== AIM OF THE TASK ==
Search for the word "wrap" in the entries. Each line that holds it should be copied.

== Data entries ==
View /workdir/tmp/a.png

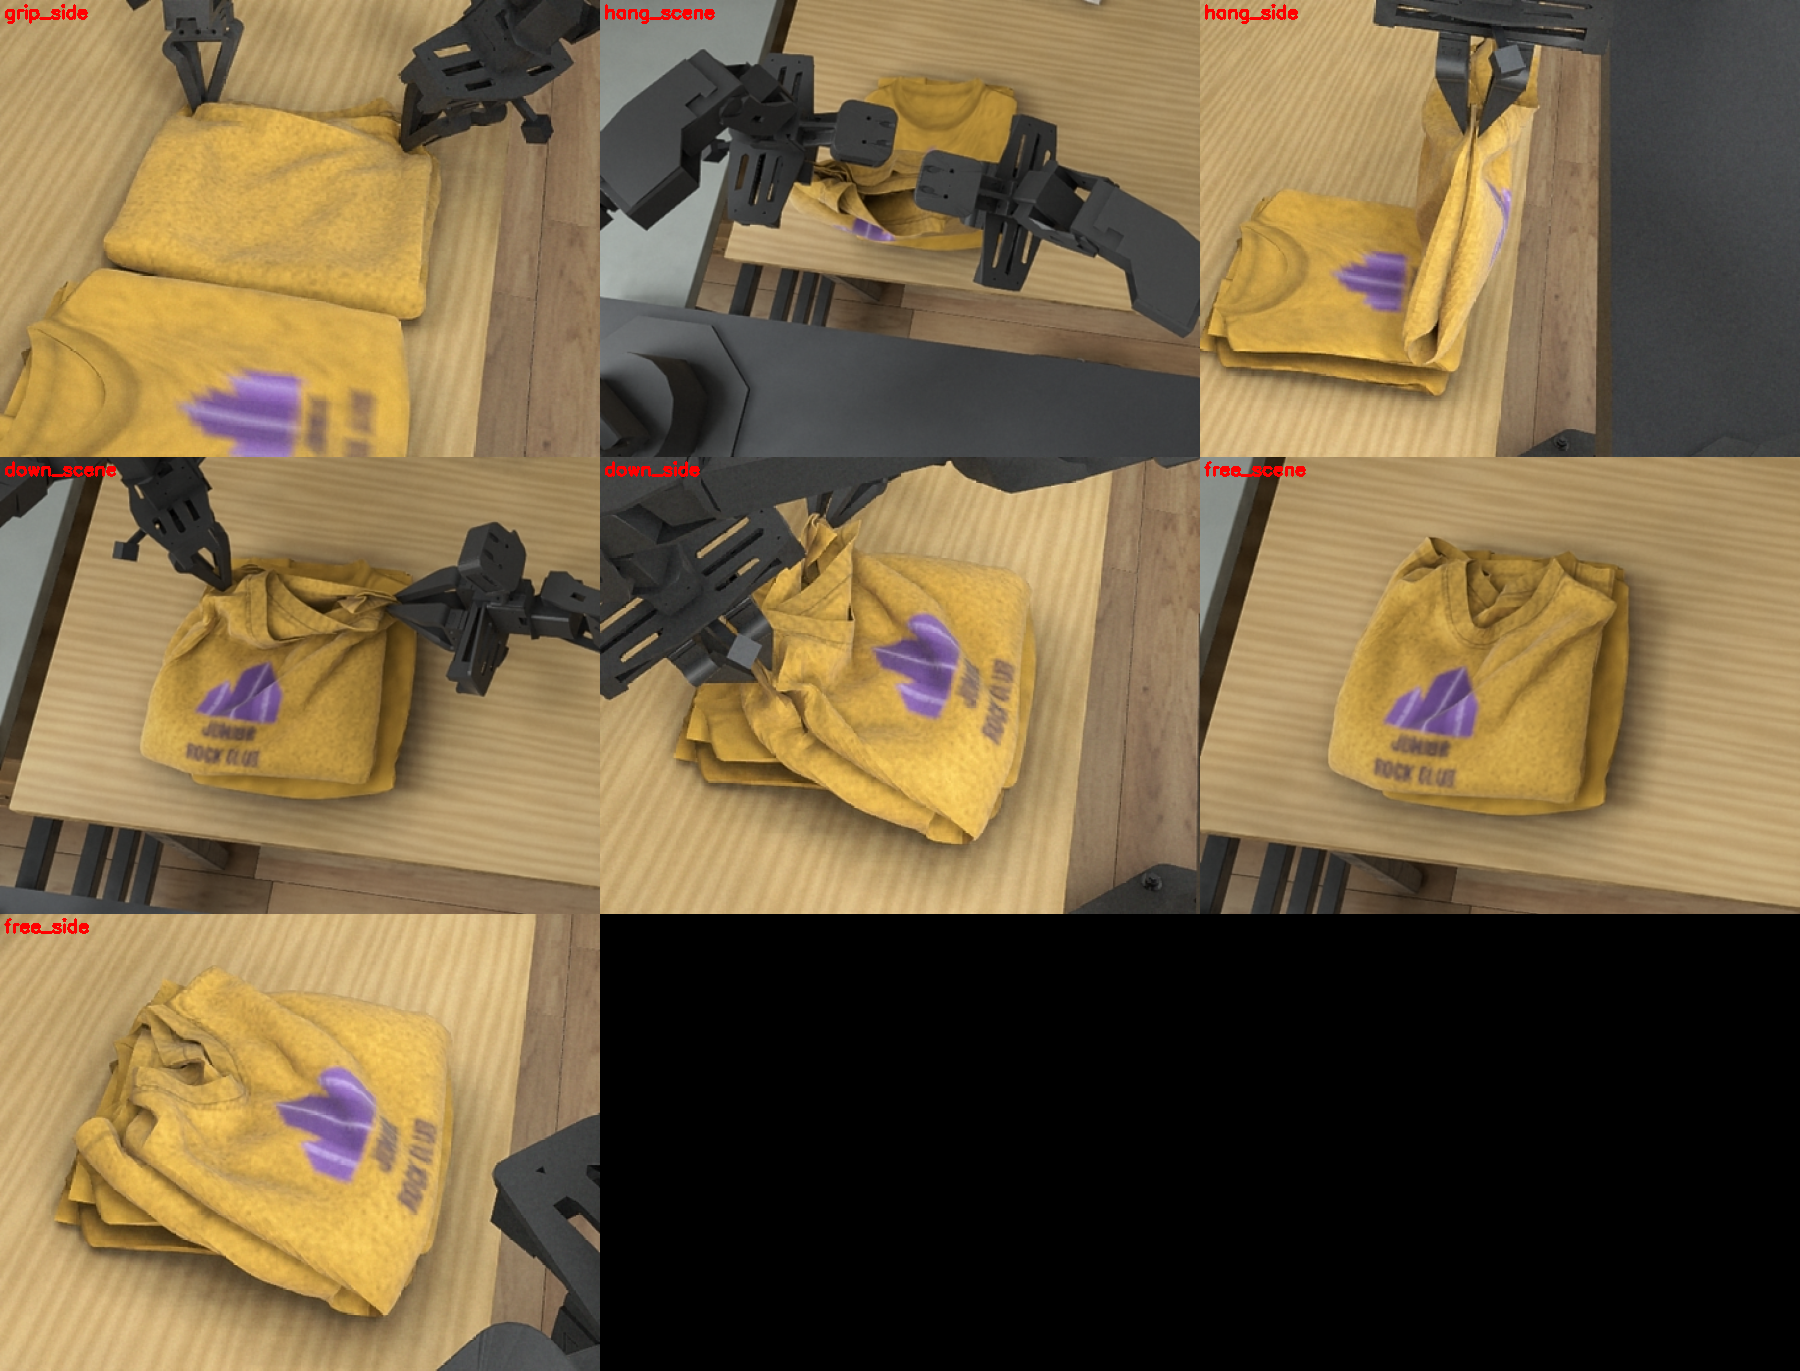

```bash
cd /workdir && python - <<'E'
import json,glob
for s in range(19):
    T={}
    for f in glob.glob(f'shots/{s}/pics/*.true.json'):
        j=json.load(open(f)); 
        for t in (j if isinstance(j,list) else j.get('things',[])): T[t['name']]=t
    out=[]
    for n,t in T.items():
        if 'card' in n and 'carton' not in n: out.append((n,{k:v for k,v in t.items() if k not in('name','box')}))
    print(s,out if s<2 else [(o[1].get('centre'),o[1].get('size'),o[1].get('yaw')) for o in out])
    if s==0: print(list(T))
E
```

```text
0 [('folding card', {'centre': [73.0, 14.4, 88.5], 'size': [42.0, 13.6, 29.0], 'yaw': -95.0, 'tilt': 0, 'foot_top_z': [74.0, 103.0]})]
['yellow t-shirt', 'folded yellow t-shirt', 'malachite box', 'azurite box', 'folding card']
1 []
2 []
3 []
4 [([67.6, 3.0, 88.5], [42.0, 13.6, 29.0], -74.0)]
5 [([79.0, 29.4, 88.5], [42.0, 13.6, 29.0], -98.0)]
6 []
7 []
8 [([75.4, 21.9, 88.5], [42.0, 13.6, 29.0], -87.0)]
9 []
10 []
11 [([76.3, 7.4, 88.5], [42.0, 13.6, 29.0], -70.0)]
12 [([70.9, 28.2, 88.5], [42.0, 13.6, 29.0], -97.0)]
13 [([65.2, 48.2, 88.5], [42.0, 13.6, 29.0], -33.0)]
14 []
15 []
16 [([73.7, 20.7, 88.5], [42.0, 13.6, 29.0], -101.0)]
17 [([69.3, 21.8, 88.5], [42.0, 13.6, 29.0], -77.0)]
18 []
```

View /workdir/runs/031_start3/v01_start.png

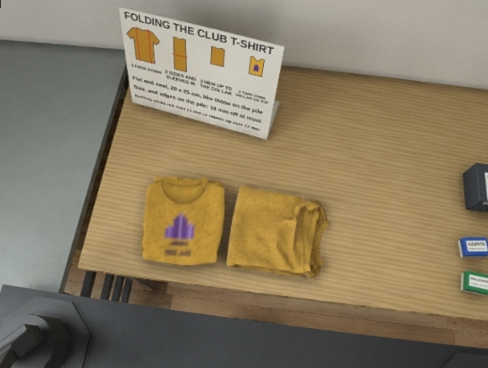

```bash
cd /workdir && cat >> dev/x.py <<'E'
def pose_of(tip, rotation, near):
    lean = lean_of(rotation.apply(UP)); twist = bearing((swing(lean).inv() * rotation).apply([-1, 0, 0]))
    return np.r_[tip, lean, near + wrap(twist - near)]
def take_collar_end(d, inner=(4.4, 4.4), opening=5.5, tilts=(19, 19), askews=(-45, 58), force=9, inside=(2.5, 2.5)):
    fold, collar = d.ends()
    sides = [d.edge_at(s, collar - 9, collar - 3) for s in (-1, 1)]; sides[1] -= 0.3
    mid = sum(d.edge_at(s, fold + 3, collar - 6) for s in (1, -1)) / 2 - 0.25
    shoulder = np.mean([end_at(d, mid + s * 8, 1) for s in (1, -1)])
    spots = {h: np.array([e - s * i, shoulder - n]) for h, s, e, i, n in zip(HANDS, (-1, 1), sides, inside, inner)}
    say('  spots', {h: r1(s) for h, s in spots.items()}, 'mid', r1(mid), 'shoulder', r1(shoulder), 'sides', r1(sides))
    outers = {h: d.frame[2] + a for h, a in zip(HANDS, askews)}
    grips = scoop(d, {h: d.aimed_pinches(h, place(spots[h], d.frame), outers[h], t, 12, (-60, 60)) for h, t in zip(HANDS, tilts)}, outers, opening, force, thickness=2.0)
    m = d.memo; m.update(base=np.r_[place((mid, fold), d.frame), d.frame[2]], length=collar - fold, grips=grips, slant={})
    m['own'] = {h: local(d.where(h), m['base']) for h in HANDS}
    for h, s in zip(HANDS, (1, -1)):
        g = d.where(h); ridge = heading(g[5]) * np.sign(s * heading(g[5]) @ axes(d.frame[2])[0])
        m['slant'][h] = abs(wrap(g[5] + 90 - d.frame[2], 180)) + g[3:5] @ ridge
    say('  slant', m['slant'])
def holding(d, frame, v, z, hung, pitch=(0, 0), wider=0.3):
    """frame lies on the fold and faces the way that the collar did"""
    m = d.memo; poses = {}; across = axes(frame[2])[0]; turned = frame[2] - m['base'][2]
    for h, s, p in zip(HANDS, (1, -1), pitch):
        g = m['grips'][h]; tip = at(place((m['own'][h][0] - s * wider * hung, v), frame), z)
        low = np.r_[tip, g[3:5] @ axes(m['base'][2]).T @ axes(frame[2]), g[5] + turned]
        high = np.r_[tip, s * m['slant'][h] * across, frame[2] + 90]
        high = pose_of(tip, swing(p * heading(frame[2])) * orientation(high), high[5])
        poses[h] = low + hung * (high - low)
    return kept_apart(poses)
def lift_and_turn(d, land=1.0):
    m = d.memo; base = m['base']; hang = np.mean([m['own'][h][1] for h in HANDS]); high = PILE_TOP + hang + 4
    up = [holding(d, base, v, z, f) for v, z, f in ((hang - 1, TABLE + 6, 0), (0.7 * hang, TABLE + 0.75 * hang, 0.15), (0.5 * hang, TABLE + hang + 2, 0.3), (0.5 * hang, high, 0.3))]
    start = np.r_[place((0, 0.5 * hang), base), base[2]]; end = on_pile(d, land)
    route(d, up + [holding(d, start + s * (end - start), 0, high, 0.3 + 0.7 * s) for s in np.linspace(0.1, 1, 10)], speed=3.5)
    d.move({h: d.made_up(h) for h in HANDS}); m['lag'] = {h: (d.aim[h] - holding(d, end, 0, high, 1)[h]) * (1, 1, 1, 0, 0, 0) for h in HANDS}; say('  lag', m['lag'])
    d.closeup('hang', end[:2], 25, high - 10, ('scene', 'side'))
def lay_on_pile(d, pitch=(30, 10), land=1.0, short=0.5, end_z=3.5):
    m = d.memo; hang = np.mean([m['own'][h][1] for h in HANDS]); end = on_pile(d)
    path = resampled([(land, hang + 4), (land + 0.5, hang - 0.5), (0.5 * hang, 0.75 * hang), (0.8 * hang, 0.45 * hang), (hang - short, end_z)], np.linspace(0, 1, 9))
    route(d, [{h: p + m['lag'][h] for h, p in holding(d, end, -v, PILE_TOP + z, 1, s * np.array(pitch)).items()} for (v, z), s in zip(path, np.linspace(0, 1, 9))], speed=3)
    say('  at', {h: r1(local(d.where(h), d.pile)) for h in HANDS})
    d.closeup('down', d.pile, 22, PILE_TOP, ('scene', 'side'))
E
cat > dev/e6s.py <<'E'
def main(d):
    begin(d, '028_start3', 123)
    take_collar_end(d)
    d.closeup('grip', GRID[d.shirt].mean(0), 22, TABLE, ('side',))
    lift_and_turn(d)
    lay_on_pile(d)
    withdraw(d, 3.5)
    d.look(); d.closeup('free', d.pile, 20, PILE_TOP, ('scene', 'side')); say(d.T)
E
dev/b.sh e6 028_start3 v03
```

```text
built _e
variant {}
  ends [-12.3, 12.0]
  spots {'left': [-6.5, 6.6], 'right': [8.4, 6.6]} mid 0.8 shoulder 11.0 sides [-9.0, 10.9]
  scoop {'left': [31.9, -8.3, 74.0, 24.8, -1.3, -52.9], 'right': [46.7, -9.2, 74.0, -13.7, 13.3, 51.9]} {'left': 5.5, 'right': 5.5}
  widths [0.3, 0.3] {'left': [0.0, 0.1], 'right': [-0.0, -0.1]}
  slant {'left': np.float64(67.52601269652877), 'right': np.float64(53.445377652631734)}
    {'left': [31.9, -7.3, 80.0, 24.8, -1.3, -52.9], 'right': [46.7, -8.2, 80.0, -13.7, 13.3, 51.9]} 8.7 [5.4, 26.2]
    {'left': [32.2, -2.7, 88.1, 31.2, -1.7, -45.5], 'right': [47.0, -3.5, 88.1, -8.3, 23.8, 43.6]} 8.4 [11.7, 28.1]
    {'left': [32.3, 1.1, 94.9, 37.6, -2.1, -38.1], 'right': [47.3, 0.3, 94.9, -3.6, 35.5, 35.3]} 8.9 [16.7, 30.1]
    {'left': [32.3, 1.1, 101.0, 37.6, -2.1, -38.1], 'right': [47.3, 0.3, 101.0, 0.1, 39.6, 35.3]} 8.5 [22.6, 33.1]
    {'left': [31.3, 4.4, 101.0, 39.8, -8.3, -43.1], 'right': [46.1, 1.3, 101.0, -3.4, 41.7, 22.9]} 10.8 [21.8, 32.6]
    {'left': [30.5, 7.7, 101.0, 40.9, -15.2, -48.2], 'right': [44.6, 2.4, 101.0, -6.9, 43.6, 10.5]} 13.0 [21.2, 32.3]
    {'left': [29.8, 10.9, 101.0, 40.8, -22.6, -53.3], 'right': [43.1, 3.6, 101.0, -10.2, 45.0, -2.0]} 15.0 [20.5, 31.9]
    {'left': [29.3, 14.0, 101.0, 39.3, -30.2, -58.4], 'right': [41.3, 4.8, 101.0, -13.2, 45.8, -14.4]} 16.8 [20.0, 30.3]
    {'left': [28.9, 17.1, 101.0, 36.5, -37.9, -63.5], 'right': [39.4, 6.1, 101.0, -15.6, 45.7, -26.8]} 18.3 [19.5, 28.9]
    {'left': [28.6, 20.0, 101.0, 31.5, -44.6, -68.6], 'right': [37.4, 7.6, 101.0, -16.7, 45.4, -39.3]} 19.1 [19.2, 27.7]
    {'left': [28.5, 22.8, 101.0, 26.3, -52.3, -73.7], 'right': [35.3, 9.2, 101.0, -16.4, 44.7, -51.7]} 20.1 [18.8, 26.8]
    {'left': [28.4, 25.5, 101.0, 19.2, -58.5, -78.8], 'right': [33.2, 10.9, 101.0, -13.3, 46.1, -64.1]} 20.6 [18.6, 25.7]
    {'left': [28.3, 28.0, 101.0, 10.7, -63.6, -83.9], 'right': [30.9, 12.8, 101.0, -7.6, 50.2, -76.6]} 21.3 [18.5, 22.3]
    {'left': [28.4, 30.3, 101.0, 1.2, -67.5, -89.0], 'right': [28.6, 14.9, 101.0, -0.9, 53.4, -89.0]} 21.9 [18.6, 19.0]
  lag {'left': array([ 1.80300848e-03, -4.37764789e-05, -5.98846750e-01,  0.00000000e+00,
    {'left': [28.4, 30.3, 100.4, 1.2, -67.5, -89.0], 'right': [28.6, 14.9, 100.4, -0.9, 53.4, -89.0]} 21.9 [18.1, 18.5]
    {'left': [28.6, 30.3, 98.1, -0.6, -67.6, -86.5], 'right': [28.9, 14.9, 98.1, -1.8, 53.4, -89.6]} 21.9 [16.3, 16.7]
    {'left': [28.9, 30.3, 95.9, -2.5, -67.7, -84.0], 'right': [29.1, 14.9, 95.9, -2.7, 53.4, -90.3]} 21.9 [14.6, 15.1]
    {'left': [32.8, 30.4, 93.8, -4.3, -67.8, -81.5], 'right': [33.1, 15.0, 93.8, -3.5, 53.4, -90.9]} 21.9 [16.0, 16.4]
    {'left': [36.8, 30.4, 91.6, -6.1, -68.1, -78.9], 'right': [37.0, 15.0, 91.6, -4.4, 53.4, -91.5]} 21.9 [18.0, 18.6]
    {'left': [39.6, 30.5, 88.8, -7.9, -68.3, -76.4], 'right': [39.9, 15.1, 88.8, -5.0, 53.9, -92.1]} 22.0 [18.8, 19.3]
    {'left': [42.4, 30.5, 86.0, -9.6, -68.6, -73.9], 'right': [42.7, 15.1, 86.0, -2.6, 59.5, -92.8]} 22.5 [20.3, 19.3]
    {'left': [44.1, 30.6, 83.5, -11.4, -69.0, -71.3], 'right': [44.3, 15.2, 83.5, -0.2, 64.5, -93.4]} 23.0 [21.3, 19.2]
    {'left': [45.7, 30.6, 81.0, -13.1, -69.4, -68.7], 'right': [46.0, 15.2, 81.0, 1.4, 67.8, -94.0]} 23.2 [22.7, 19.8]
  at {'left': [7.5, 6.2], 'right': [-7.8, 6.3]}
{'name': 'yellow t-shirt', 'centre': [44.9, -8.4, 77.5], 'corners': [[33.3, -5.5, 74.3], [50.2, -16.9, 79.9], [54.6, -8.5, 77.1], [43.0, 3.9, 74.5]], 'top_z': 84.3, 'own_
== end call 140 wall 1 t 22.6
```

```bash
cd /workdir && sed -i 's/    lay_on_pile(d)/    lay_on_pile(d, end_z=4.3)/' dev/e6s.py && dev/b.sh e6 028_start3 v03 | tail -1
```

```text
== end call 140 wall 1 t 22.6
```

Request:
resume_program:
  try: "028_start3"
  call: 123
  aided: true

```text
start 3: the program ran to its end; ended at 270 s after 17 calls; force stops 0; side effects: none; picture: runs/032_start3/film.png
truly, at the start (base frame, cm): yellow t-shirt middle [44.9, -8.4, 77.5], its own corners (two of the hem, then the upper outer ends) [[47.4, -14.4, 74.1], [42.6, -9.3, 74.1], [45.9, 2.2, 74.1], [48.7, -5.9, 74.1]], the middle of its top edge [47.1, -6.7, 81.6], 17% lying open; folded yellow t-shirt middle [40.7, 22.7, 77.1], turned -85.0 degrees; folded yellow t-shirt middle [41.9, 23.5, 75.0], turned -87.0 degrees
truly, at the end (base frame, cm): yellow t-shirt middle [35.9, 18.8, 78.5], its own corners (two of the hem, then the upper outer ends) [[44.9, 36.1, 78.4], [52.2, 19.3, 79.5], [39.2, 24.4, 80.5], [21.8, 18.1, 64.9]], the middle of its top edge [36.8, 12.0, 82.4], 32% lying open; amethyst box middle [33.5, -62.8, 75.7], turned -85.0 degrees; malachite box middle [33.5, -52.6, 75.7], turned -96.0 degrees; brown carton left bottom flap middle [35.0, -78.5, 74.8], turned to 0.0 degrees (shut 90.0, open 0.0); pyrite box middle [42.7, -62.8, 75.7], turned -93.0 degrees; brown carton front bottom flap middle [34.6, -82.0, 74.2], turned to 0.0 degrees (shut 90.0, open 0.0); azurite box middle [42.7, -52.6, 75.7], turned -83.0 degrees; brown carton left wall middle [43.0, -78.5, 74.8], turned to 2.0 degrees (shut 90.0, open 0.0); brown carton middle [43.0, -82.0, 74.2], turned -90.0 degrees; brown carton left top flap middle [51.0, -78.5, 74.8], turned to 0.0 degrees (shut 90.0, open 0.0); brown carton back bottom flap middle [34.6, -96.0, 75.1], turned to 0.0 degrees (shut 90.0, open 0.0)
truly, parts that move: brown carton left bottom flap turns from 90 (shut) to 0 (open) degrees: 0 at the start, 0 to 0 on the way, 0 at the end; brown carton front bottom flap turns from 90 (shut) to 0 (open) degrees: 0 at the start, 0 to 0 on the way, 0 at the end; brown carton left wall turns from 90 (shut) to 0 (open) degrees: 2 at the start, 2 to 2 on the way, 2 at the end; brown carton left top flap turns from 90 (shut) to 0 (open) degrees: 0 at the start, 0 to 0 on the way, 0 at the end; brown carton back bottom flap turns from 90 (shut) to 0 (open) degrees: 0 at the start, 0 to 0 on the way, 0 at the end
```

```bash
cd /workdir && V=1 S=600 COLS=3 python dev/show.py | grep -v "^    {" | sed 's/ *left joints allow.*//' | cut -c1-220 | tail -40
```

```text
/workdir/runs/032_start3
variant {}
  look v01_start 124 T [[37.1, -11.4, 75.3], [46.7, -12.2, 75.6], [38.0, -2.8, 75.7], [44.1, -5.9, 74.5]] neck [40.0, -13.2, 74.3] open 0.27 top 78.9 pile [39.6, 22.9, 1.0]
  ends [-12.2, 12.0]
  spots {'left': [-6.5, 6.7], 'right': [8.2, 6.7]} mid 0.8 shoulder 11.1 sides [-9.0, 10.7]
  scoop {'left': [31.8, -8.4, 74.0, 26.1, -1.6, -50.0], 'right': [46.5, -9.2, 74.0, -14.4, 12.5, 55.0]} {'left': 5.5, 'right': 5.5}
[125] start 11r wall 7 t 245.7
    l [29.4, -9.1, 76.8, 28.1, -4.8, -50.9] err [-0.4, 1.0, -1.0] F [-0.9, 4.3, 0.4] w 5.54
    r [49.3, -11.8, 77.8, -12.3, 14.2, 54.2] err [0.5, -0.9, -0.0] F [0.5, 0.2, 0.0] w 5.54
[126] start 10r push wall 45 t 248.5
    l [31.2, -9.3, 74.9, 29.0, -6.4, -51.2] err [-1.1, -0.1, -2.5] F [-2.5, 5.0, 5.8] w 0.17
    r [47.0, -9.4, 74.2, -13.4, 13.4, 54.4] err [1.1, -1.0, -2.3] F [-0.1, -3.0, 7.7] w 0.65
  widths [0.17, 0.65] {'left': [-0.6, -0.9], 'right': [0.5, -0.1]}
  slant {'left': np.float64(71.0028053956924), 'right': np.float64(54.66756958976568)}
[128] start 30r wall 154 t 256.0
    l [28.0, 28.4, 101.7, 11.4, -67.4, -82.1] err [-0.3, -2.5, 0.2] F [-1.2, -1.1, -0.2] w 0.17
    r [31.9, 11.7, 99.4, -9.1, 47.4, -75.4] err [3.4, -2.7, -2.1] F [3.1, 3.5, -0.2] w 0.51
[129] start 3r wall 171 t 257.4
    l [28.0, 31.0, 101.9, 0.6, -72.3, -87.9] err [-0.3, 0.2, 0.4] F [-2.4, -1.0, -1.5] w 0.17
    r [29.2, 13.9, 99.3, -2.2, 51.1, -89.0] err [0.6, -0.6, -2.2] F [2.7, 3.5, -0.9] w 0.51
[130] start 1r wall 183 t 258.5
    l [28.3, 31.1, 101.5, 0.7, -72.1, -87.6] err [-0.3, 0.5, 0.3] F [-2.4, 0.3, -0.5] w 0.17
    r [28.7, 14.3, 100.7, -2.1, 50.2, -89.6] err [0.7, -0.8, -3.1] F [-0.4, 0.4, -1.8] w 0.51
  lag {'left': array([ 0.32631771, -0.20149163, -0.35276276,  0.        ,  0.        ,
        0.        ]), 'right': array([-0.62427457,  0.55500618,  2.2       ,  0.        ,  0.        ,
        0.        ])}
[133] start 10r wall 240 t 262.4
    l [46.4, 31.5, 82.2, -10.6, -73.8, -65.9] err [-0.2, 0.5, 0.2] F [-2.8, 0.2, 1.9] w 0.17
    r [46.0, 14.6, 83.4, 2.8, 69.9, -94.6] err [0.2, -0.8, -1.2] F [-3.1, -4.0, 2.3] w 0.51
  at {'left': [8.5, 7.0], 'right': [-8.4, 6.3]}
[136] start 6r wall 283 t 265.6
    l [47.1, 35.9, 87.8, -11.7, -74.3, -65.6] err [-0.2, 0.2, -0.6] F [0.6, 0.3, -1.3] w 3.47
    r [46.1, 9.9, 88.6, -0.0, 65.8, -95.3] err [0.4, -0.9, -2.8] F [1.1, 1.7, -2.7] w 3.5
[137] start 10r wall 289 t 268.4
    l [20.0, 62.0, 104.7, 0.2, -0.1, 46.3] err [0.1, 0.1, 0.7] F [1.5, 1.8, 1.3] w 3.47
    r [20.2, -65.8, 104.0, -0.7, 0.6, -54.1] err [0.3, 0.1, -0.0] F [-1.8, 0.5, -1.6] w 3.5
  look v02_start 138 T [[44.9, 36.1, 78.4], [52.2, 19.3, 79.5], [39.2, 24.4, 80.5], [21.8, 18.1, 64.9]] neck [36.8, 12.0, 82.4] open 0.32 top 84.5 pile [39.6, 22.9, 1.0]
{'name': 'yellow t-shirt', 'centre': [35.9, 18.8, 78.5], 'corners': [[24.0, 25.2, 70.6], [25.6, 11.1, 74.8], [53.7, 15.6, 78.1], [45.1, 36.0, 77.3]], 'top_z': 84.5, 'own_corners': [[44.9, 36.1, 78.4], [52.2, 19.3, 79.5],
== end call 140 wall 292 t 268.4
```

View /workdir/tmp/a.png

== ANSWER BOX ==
    return np.r_[tip, lean, near + wrap(twist - near)]
        m['slant'][h] = abs(wrap(g[5] + 90 - d.frame[2], 180)) + g[3:5] @ ridge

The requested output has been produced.